Лесное темное безлюдье по сторонам федеральной трассы раздвинулось, деревья поредели, показались первые домики. Шум ощущал себя защитником цивилизации на боевом посту.
– «Остановить его»… Остановить прогресс – то есть лишить нас всего?
– Чего?
– Телефонии, сетей, электроники – того, что создает наш мир. Взять хотя бы учебу – сейчас она немыслима без широкого доступа в инфосферу.
Во взгляде Эшли ему почудилось сострадание.

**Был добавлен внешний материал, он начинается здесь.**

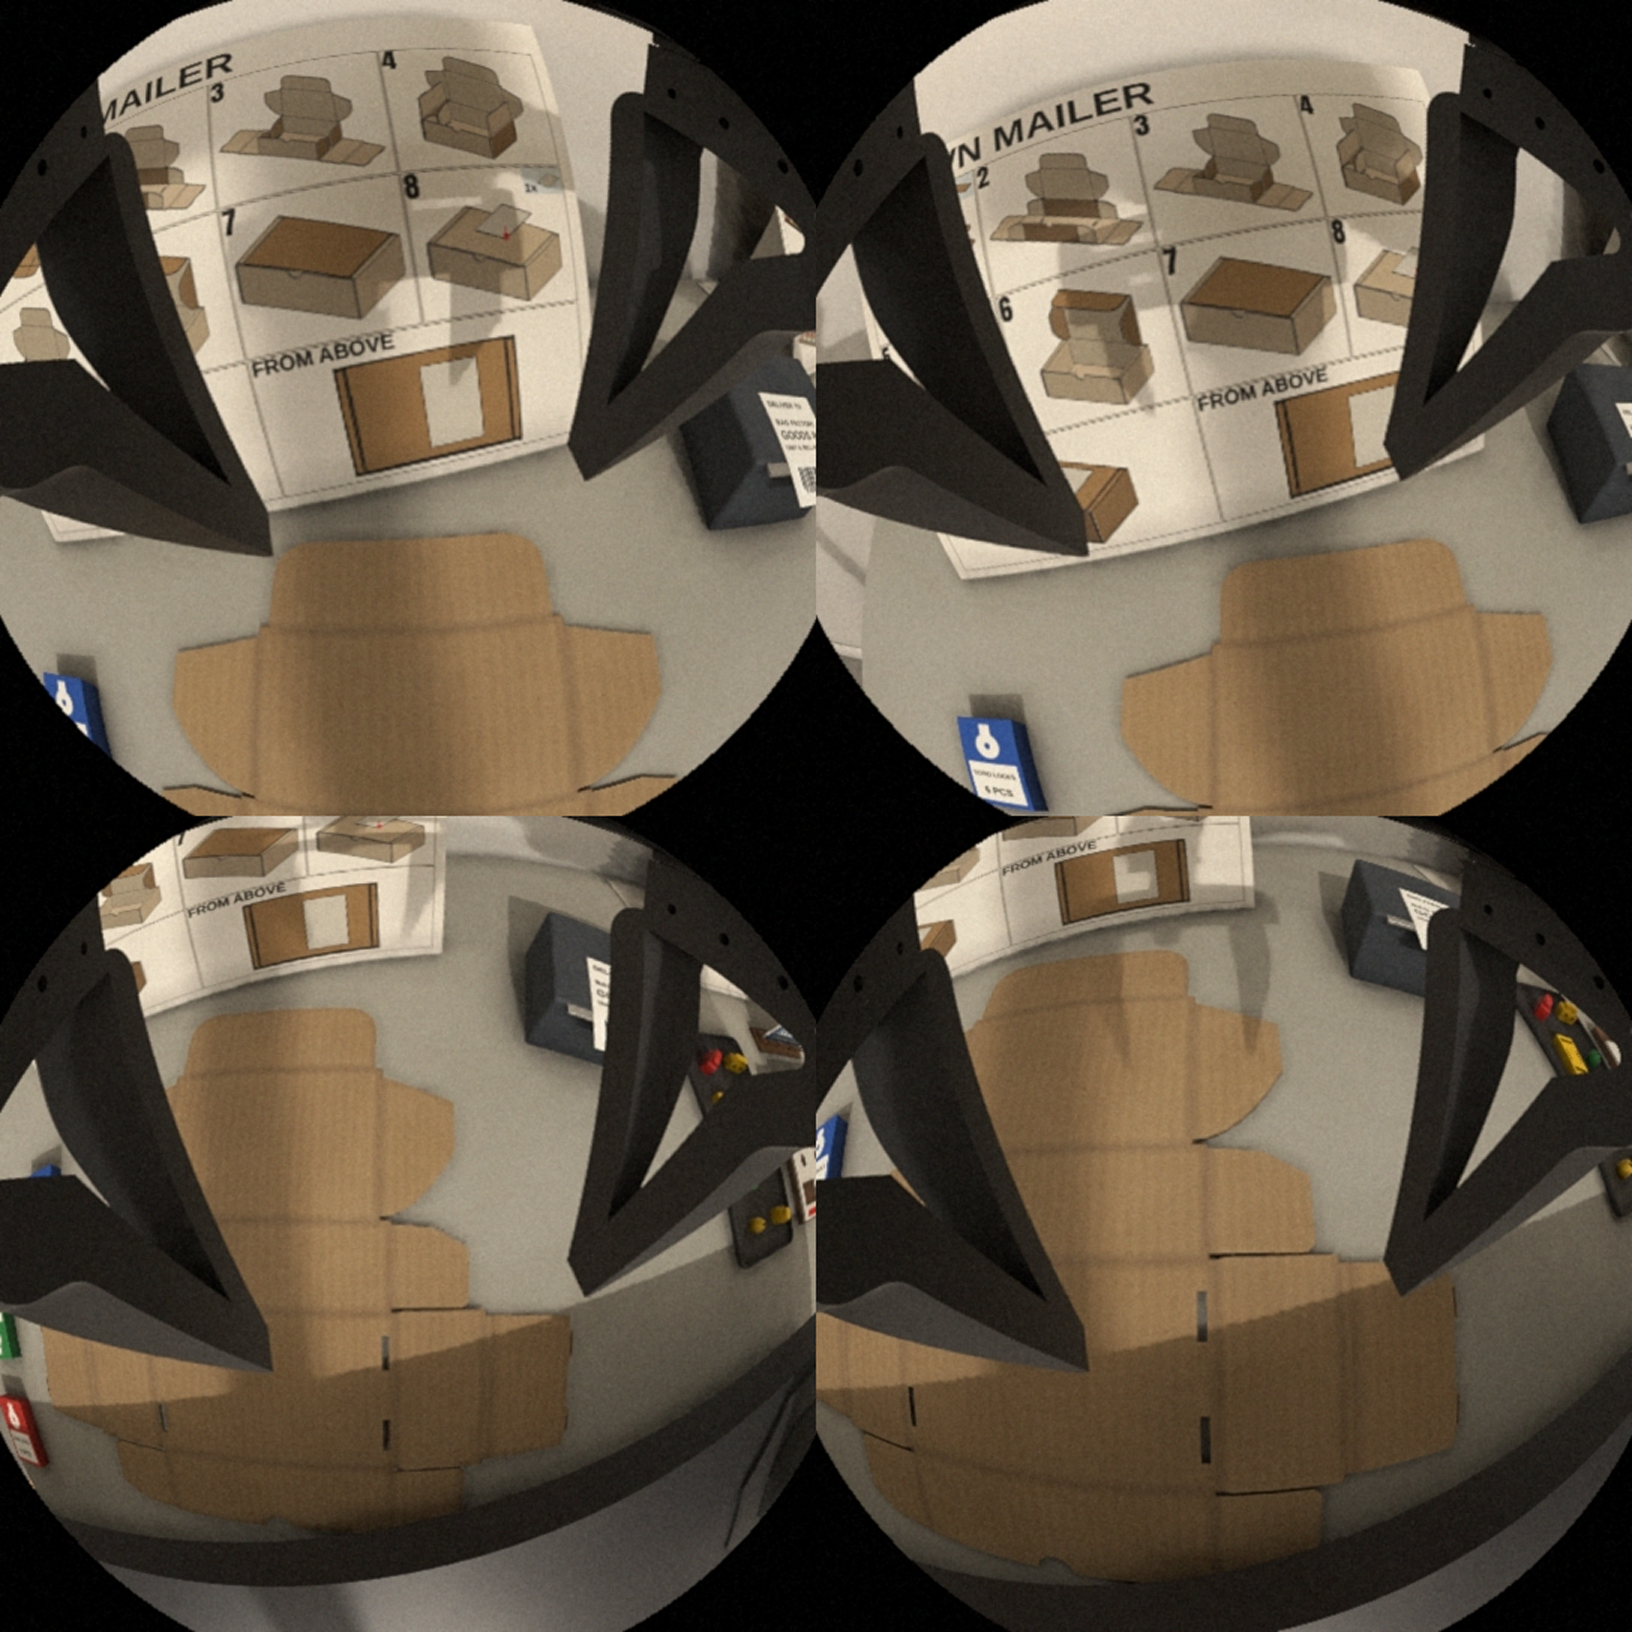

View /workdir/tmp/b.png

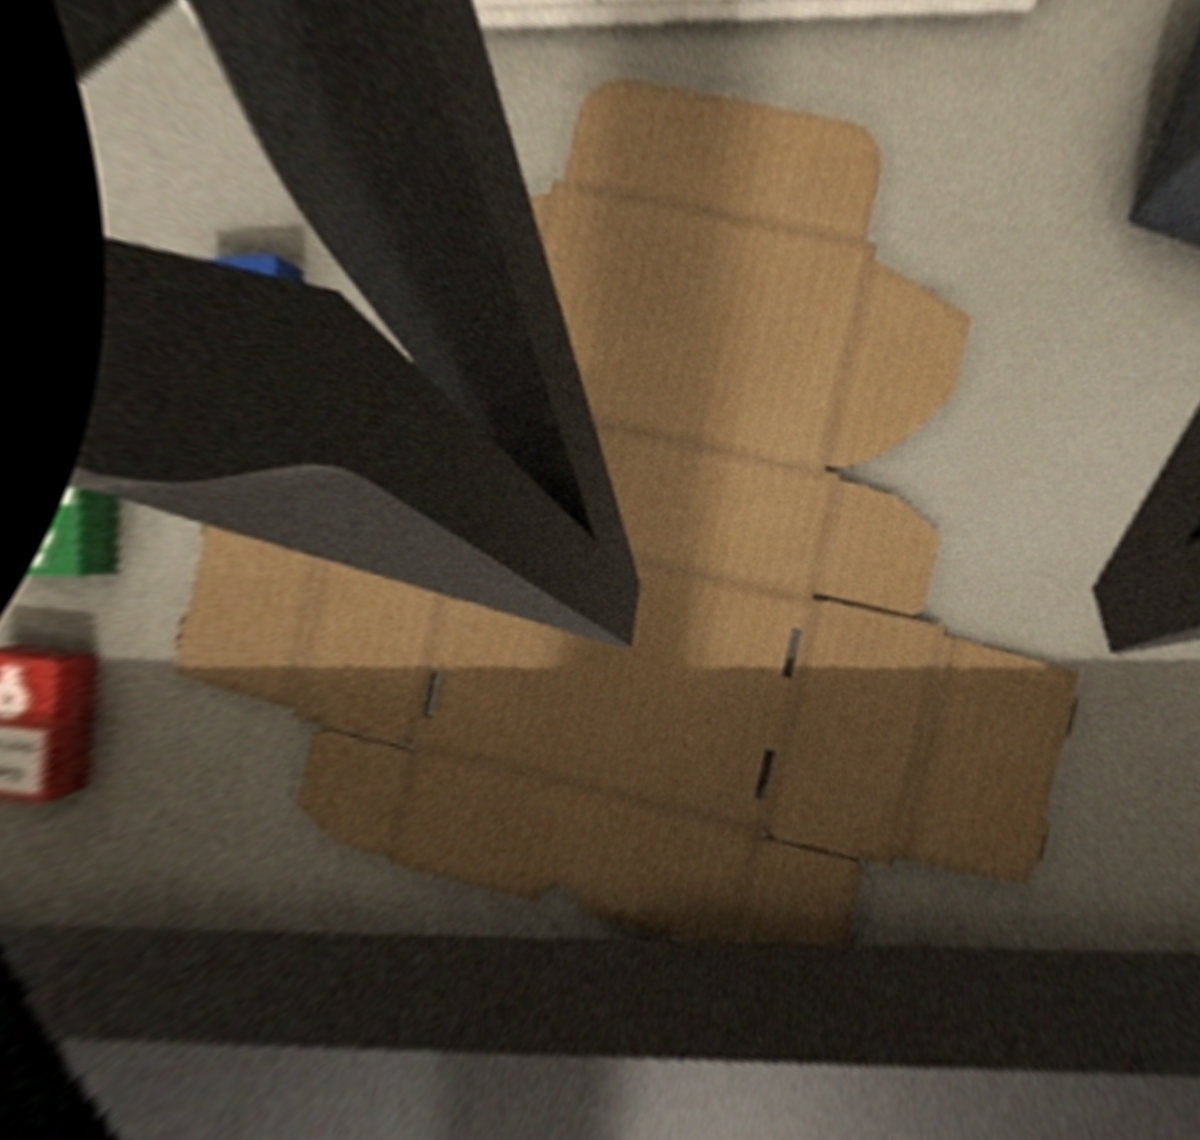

– Шкаф, в который поставили тысячу книг, не станет профессором, он останется деревяшкой. Виктор писал мне, что у вас люди тоже путают сознание, желание и обладание. Дело не в числе прочитанных текстов, а в голове, которая поймет их и применит.
– Мы въезжаем.
* * *
Древняя глухая Кужа ничему не удивлялась, она многое видела. Оборотни – медведи, лесные коты, совы. Шаманы, камлания в священных рощах, жертвоприношения. Пересыльный пункт, вагонзаки, потом странные мигранты перестройки – с телевизорами, книгами, детьми, колясками. Их выгружали и вели в пакгауз, под охрану, пока не подойдет состав из Вирьгаты, а кужане гадали, кого на сей раз гонят в лагеря. Пестрый, смешанный люд – кто в очках и с бородой, кто в кепке и бушлате, но дети?.. Детей-то за что?
С точки зрения местных отдаленная, укрытая в лесах Вирьгата была недобрым местом. В Утомлаге, Утомском лагерном управлении, ИТК предназначались лишь для осужденных за «особо опасные государственные преступления».
Но вот националистов с диссидентами всех отпустили, а кто поступил им взамен?
Была надежда, что вновь появятся рабочие места, как встарь, когда половина мужчин-кужан трудилась в исправительных колониях. Так и стало. Подняли старые списки, по домам пошли вербовщики.